However, digitalization of public administration also carries serious challenges: data-driven algorithmic decision-making may raise issues of legitimacy or bias.  An example would be the A-level algorithm scandal of the UK in 2020, where the grades of pupils of the most disadvantaged backgrounds were excessively downgraded.  Depending on its scope, automated decision-making carries the risk of unfair decisions, for example by eliminating discretion in decision-making on eligibility for certain healthcare services.  Unchecked, algorithms may even turn out to deliver xenophobic decisions: the child care benefit fraud scandal in the Netherlands is a case in point. Authorities penalized, and often ruined families – typically belonging to ethnic minorities – suspected of fraud on the sole basis of a self-learning algorithm’s ‘risk profiles’, which in turn, were fed with biased data. 

By regulating the conditions for data sharing, the EU’s Data Governance Act is meant to boost data-driven innovation for the benefit of union citizens and the economy, while bridging the digital divide.  However, exchange of data or interoperability of digital registers – including those managed or held by different administrative bodies – may be hampered by semantic  and technical challenges, but also legal requirements, such as data security and data protection within and between Member States.  Full interoperability may violate rights and interests, e.g. where data related to health and sexual preference become accessible across public administrations or even corporations as in the Grindr scandal. 

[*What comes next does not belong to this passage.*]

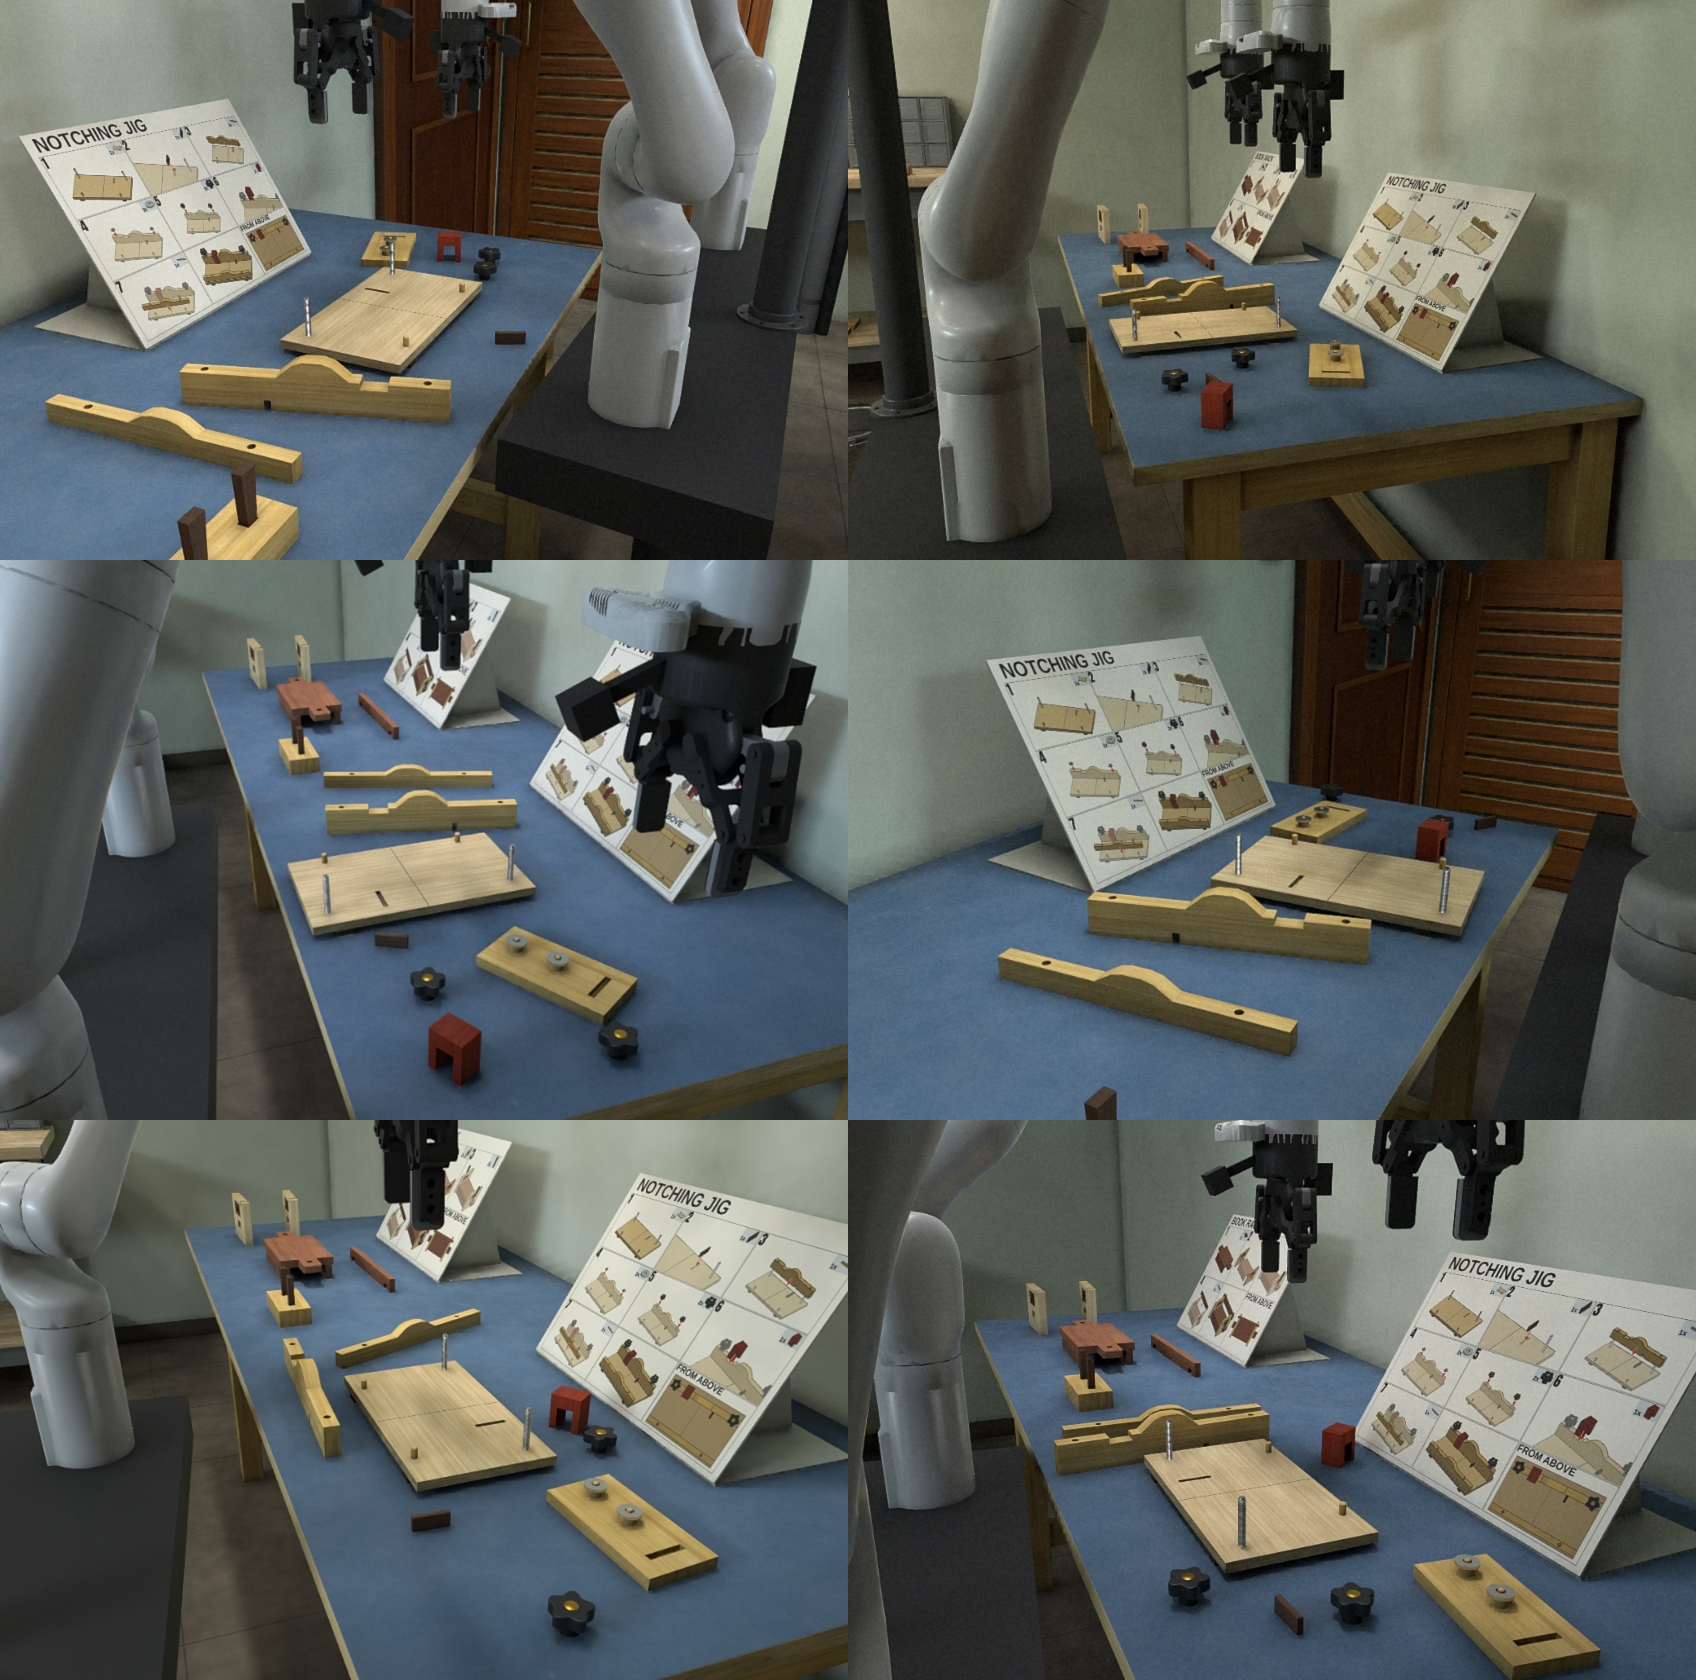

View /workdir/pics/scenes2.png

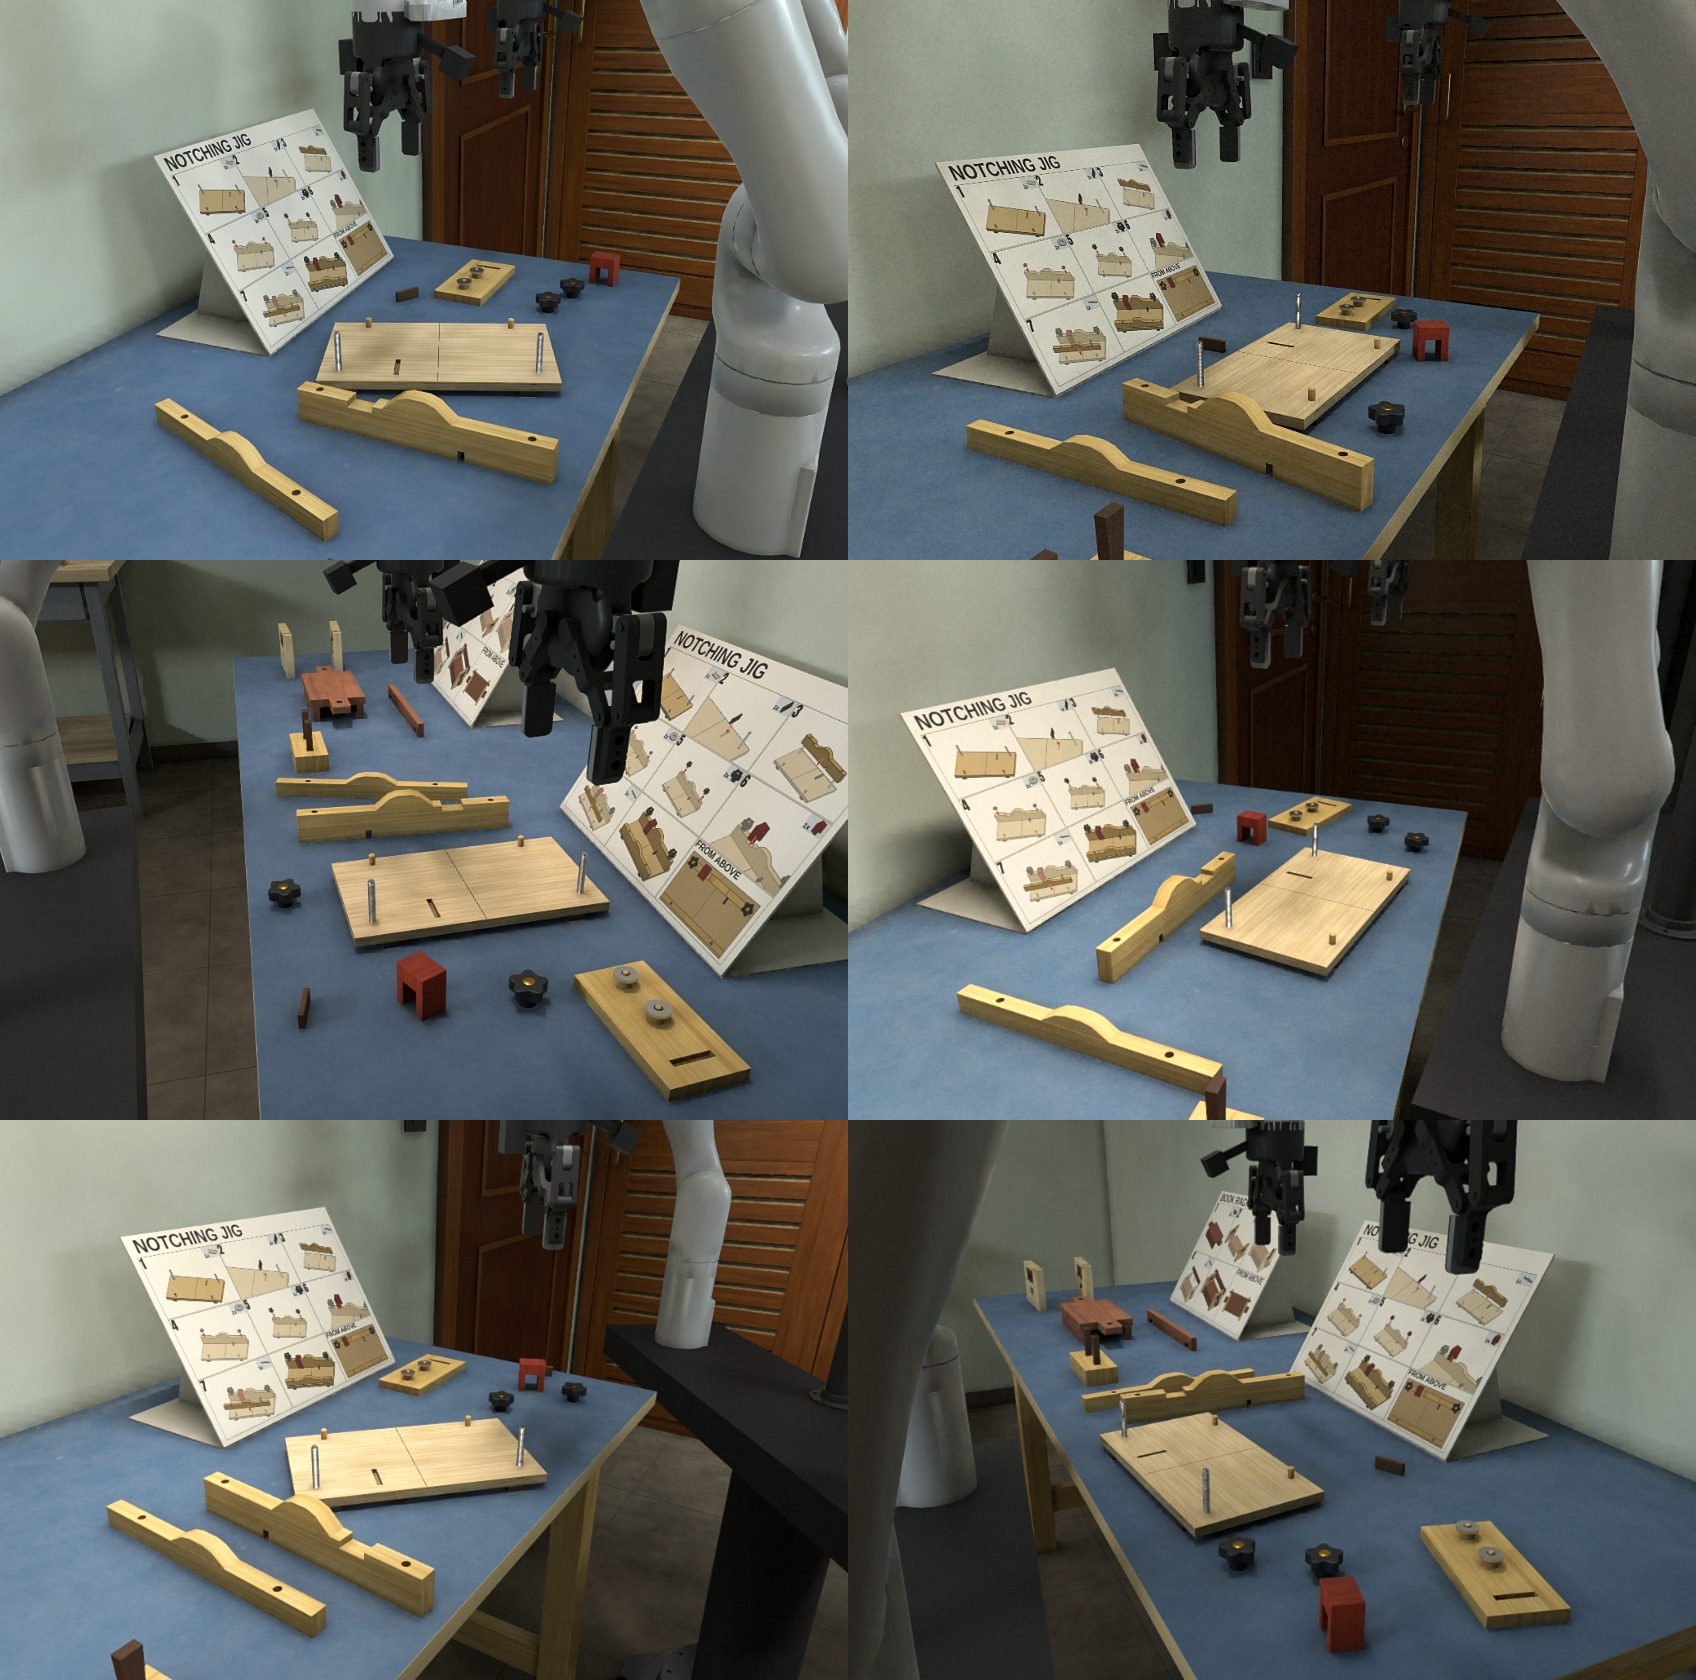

The uneven development of digitalization, lack of access or monitoring can also be problematic. ‘Digital citizenship’, to be introduced in Hungary shortly, contains all licenses and identity cards of the citizen, allows for electronic signatures, communication with public authorities and even payments. However, since the technical pace of digitalization of features pertaining to digital citizenship vary, citizens will be unable to access the full array of digital citizenship functions. As far as accessibility is concerned, citizens lacking digital literacy, hardware or connectivity such as the older or poorer members of the population, or minority language speakers may encounter difficulties in exercising their right to administrative services in a transformed, digital administrative environment. This may lead to disenfranchisement by having to rely on others to manage their affairs digitally, or even discrimination, for example where digitally illiterate parents cannot communicate through digital school systems, with the result that typically children with a minority background must repeat their grade.  Finally, remote work of administrative personnel may be monitored, possibly causing a violation of a reasonable expectation of privacy (cf. Copland v. UK, ECHR decision of 3 April 2007, No. 62617/00).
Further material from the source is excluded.